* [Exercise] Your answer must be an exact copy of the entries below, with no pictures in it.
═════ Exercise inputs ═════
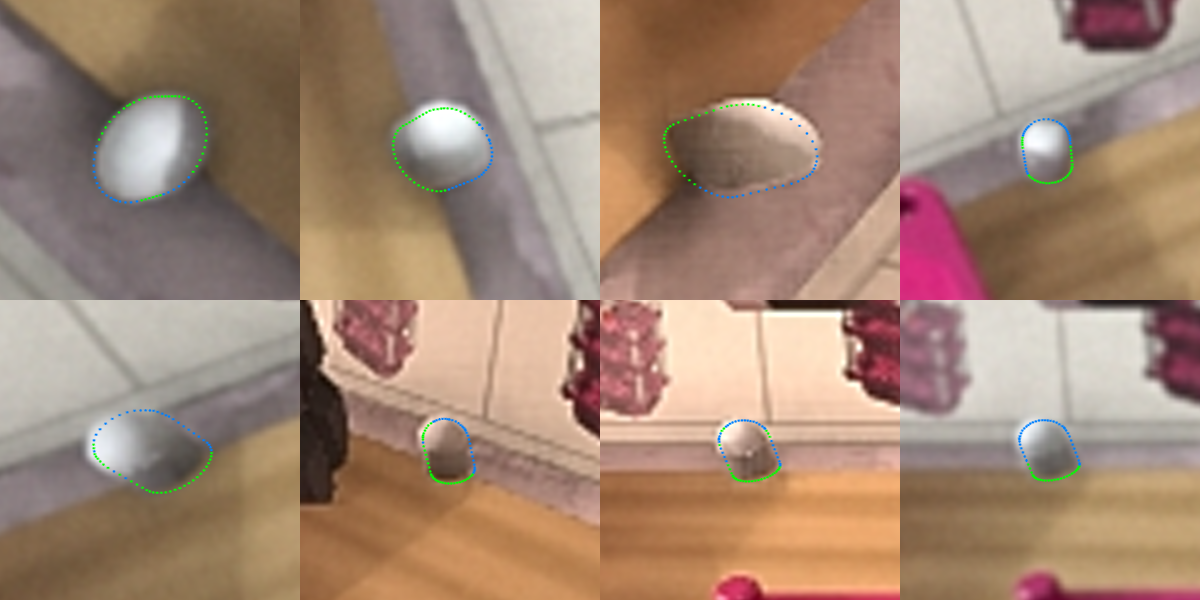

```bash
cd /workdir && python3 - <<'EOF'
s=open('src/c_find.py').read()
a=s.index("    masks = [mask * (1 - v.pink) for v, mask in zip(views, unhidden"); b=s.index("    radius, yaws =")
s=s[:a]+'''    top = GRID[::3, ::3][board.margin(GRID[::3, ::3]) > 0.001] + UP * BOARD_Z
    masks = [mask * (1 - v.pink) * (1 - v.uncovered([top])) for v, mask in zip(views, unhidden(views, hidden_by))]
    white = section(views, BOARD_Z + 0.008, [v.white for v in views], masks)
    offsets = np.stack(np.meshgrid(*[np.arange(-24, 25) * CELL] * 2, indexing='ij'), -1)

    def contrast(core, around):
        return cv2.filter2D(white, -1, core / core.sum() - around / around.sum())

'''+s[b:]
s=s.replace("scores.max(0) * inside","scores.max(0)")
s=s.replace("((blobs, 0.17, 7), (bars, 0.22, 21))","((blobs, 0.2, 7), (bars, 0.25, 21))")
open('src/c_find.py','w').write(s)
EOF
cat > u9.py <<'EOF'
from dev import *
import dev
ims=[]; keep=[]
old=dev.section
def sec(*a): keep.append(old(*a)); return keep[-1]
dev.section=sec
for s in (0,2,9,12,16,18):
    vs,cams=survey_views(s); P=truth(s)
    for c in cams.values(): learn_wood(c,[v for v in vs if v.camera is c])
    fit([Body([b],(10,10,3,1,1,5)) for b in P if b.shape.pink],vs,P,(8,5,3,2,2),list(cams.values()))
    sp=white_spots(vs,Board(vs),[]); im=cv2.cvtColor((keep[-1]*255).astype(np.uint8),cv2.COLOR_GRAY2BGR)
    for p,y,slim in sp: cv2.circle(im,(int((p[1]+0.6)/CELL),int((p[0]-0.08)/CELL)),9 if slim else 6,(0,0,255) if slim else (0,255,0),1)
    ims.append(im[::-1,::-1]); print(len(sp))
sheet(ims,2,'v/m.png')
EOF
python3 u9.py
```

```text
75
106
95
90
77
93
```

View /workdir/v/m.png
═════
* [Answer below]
```bash
cd /workdir && python3 - <<'EOF'
s=open('src/c_find.py').read()
a=s.index("    masks = [mask * (1 - v.pink) for v, mask in zip(views, unhidden"); b=s.index("    radius, yaws =")
s=s[:a]+'''    top = GRID[::3, ::3][board.margin(GRID[::3, ::3]) > 0.001] + UP * BOARD_Z
    masks = [mask * (1 - v.pink) * (1 - v.uncovered([top])) for v, mask in zip(views, unhidden(views, hidden_by))]
    white = section(views, BOARD_Z + 0.008, [v.white for v in views], masks)
    offsets = np.stack(np.meshgrid(*[np.arange(-24, 25) * CELL] * 2, indexing='ij'), -1)

    def contrast(core, around):
        return cv2.filter2D(white, -1, core / core.sum() - around / around.sum())

'''+s[b:]
s=s.replace("scores.max(0) * inside","scores.max(0)")
s=s.replace("((blobs, 0.17, 7), (bars, 0.22, 21))","((blobs, 0.2, 7), (bars, 0.25, 21))")
open('src/c_find.py','w').write(s)
EOF
cat > u9.py <<'EOF'
from dev import *
import dev
ims=[]; keep=[]
old=dev.section
def sec(*a): keep.append(old(*a)); return keep[-1]
dev.section=sec
for s in (0,2,9,12,16,18):
    vs,cams=survey_views(s); P=truth(s)
    for c in cams.values(): learn_wood(c,[v for v in vs if v.camera is c])
    fit([Body([b],(10,10,3,1,1,5)) for b in P if b.shape.pink],vs,P,(8,5,3,2,2),list(cams.values()))
    sp=white_spots(vs,Board(vs),[]); im=cv2.cvtColor((keep[-1]*255).astype(np.uint8),cv2.COLOR_GRAY2BGR)
    for p,y,slim in sp: cv2.circle(im,(int((p[1]+0.6)/CELL),int((p[0]-0.08)/CELL)),9 if slim else 6,(0,0,255) if slim else (0,255,0),1)
    ims.append(im[::-1,::-1]); print(len(sp))
sheet(ims,2,'v/m.png')
EOF
python3 u9.py
```

```text
75
106
95
90
77
93
```

View /workdir/v/m.png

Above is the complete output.